This guide gets you from nothing to a working SealStack gateway serving MCP tools and REST endpoints in about ten minutes. Everything runs locally with Docker Compose.

Prerequisites

  • Docker Desktop (or Docker Engine + Compose plugin)
  • Rust 1.87+ — only required if you’re building the CLI from source. Pre-built binaries are attached to each GitHub release.
  • cfg CLI on your $PATH.

1. Start the dev stack

Clone the repo and bring up Postgres, Qdrant, and the gateway:

Terminal window
git clone https://github.com/bwiemz/sealstack.git
cd sealstack
docker compose -f deploy/docker/compose.dev.yaml up -d

You should see the gateway come up on port 7070, Postgres on 5432, and Qdrant on 6333/6334.

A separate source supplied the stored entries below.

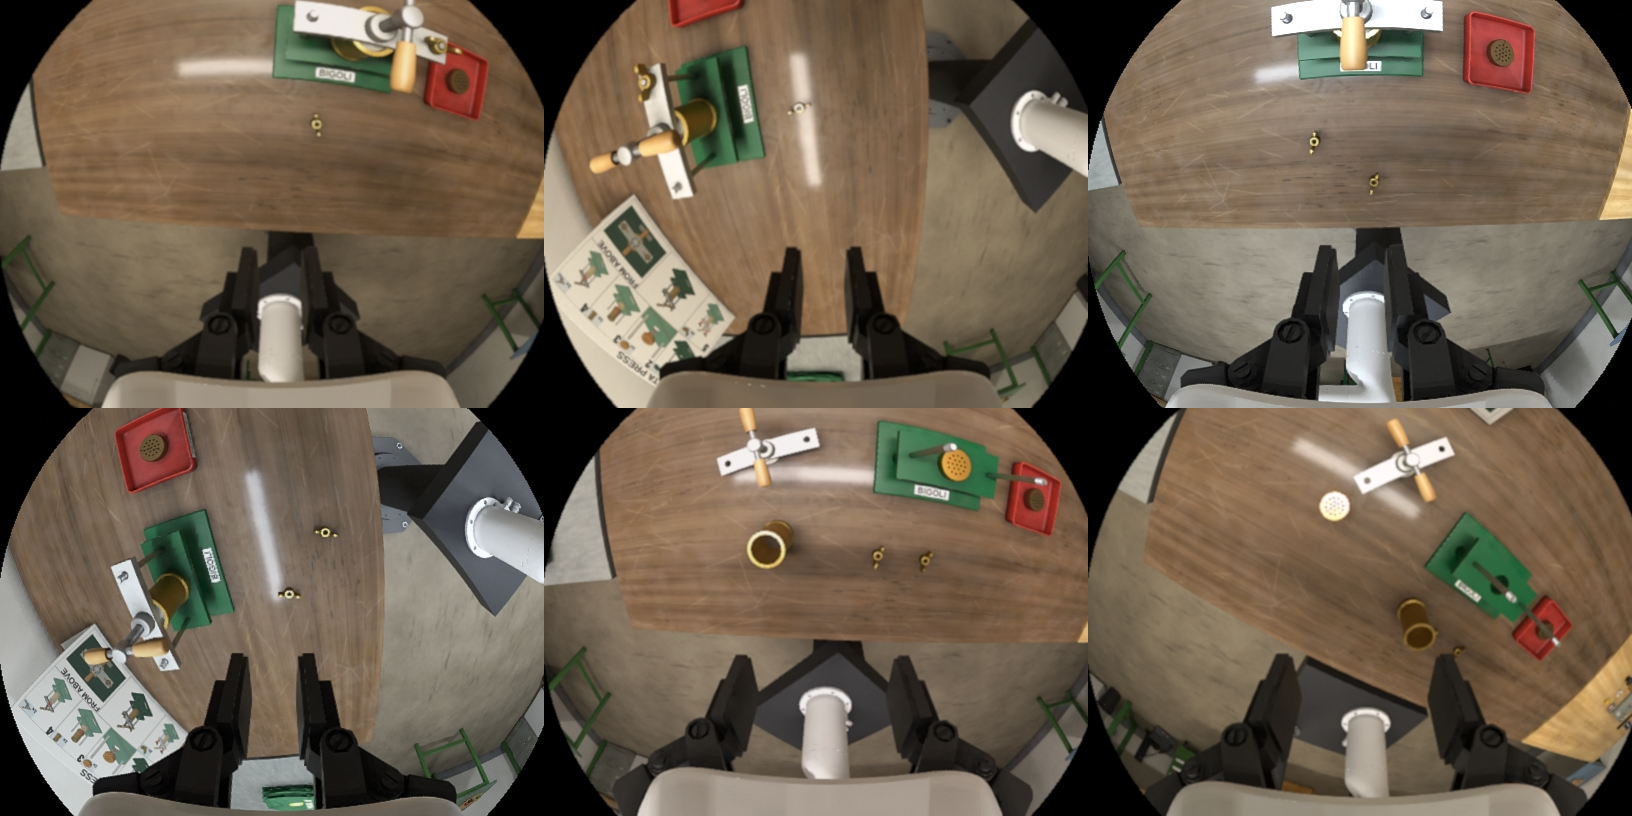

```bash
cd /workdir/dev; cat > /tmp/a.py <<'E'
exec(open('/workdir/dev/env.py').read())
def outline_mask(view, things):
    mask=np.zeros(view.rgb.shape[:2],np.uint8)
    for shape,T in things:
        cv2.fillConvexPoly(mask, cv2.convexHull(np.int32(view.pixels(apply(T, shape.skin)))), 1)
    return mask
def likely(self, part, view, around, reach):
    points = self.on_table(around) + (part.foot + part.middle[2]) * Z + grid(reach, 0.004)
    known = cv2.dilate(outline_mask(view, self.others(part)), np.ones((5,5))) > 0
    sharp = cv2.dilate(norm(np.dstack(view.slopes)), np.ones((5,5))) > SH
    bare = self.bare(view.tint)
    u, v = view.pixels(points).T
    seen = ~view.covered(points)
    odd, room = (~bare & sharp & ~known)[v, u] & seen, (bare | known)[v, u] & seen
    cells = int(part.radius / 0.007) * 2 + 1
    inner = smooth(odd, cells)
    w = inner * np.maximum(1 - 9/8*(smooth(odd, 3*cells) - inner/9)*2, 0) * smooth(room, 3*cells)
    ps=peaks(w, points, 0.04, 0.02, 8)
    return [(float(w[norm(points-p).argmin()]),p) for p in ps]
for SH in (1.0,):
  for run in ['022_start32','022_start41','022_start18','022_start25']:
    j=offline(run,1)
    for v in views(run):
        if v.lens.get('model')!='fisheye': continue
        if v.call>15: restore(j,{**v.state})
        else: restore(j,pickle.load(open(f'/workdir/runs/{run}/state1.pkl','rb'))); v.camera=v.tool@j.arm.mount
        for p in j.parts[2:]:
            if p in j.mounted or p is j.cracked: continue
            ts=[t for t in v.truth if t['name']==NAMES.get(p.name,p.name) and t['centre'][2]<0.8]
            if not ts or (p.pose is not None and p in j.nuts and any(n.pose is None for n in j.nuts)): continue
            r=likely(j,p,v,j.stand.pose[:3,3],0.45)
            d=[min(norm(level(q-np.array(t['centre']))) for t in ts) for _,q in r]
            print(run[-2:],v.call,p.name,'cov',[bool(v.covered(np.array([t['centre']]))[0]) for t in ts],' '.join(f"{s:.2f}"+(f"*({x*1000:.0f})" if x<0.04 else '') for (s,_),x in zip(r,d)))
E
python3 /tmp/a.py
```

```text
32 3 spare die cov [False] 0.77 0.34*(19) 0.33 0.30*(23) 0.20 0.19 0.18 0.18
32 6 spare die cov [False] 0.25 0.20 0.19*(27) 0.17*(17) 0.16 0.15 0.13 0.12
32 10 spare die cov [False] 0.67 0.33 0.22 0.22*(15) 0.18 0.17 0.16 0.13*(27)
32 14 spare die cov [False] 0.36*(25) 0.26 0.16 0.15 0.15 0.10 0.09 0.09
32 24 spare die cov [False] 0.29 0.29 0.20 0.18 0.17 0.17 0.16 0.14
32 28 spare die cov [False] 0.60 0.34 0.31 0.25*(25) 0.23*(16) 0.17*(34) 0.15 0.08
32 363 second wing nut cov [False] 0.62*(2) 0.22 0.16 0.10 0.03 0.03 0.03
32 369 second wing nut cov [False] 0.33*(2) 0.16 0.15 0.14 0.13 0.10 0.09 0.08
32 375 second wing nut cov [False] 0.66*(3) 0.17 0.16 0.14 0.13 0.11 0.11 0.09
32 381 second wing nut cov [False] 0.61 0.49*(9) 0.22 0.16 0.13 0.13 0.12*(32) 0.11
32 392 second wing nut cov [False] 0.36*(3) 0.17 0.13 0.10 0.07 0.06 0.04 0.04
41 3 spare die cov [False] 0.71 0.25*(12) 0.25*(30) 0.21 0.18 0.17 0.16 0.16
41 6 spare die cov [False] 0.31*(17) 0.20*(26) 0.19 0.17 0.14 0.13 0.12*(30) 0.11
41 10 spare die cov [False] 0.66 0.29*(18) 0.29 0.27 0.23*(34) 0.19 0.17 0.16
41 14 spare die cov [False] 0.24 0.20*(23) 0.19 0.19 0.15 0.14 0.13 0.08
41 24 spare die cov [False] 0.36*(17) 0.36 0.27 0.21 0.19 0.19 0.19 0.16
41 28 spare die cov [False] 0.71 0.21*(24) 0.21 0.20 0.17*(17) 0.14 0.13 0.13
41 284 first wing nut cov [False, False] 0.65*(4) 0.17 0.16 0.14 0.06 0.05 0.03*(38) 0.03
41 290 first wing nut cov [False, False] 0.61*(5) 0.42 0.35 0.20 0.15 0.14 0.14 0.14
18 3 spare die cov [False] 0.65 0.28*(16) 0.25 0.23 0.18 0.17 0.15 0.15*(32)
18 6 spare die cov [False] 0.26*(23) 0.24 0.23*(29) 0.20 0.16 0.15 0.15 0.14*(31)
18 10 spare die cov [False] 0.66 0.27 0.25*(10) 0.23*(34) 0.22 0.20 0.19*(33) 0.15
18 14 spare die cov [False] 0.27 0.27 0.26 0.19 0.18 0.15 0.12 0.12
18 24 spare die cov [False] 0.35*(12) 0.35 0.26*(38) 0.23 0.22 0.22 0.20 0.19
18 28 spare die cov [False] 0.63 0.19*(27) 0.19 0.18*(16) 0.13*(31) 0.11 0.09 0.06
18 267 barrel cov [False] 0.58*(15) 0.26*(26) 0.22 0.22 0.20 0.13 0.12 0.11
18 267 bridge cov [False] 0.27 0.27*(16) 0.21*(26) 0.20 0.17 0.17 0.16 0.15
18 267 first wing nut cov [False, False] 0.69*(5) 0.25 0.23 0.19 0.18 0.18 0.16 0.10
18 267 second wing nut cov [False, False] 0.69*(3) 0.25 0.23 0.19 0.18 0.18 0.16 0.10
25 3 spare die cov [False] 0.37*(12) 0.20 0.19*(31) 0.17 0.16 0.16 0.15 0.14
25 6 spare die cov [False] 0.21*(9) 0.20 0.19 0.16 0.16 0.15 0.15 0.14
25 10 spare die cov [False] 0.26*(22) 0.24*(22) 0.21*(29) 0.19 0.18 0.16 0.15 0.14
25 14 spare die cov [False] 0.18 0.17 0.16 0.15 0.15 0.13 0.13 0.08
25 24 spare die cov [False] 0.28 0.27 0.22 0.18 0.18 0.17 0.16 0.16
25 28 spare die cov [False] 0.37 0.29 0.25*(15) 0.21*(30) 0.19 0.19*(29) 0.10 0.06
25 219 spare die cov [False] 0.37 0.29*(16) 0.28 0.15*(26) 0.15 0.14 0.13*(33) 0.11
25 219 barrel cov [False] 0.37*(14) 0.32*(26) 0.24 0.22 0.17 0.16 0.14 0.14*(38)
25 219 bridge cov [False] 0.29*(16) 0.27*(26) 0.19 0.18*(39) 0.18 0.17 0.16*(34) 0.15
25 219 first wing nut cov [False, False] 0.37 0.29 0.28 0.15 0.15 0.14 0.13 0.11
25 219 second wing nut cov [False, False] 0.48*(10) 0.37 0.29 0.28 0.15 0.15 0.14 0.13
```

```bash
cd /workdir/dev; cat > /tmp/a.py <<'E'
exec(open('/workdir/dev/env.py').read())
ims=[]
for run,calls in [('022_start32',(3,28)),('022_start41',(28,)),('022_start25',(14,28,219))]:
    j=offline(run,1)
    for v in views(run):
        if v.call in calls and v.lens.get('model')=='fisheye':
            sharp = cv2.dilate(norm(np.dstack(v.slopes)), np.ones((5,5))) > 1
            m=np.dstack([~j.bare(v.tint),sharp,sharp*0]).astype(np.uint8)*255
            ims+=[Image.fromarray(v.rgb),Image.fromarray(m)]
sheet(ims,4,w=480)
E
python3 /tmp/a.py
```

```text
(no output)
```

Verify the gateway is reachable:

Terminal window
curl -s http://localhost:7070/healthz
# {"status":"ok"}

2. Define a schema

Create schemas/doc.csl:

namespace examples
schema Doc v1 {
id: ID @primary
title: String @indexed
body: Text @searchable @chunked
context {
embedder = "stub"
vector_dims = 64
chunking = semantic(max_tokens = 400, overlap = 40)
freshness_decay = exponential(half_life = 30d)
}
}

Compile and apply it. The CLI turns CSL into a JSON schema meta the gateway understands and POSTs it via /v1/schemas:

Terminal window
sealstack schema apply schemas/doc.csl

3. Register a connector

Point the local-files connector at a directory of markdown:

Terminal window
mkdir -p sample-docs
echo "# Setup\nUse Postgres 16." > sample-docs/setup.md
sealstack connector add local-files --schema examples.Doc --root ./sample-docs

Then trigger a sync:

Terminal window
sealstack connector sync local-files/examples.Doc

4. Query

Terminal window
sealstack query --schema examples.Doc "what does the setup doc say about postgres?"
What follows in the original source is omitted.